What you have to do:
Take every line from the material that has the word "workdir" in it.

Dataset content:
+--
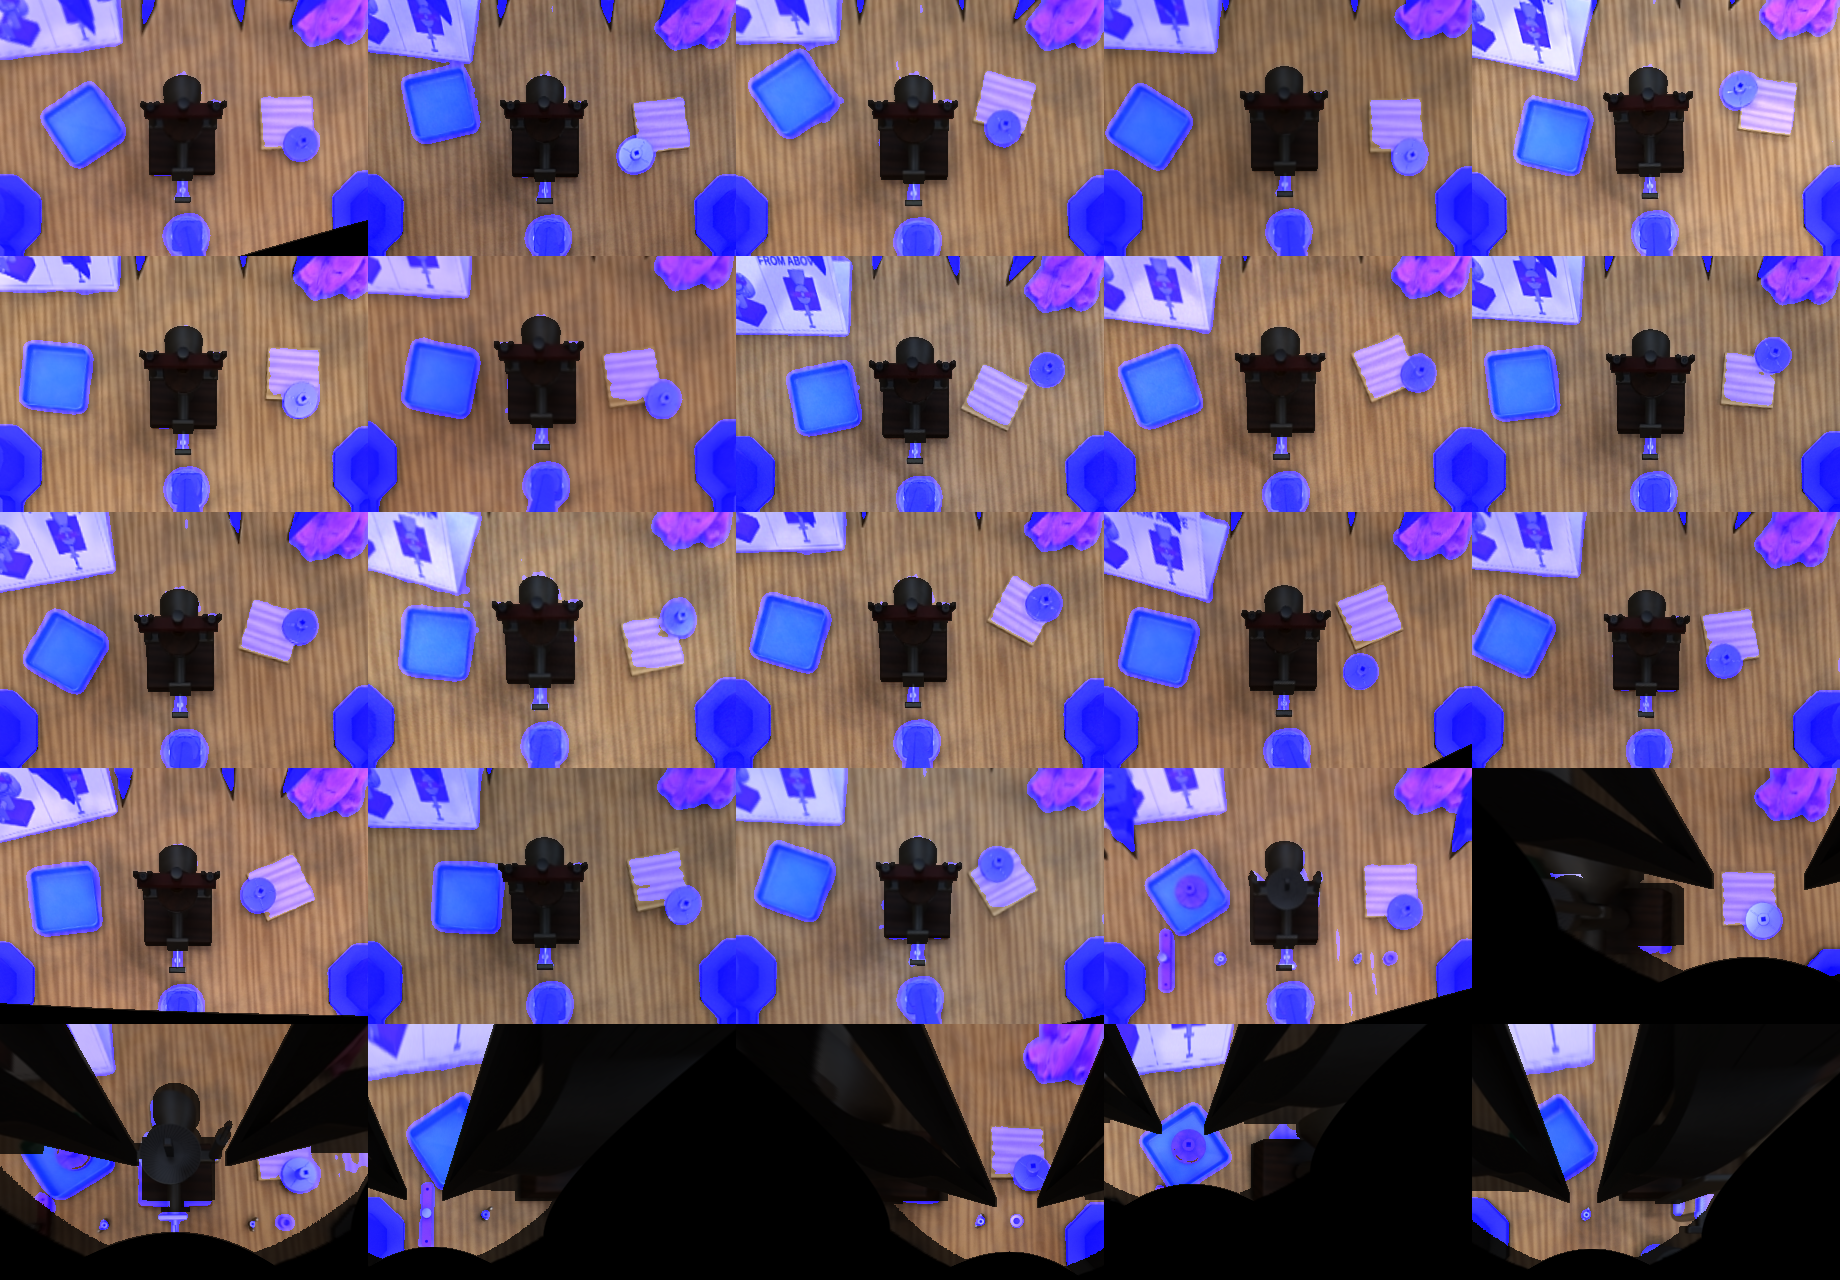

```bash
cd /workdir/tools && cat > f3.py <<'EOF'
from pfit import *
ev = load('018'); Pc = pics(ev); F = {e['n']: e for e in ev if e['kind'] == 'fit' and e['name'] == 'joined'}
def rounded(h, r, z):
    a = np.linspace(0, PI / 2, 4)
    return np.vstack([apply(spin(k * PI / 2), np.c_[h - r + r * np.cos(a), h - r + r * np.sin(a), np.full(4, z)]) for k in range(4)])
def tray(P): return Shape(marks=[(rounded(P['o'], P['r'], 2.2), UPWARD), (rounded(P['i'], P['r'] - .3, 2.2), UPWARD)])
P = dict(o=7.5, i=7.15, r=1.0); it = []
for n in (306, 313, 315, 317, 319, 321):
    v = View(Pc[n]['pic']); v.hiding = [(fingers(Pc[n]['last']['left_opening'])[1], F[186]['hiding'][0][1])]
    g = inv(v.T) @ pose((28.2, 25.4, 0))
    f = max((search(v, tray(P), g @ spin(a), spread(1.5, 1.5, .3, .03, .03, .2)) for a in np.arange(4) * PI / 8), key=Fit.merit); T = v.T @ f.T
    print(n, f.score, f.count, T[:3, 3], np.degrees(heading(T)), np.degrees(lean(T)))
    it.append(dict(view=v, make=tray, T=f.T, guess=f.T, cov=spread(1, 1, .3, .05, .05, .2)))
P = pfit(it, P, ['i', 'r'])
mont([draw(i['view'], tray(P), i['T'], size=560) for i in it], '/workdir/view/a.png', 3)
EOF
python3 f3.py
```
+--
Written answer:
cd /workdir/tools && cat > f3.py <<'EOF'
mont([draw(i['view'], tray(P), i['T'], size=560) for i in it], '/workdir/view/a.png', 3)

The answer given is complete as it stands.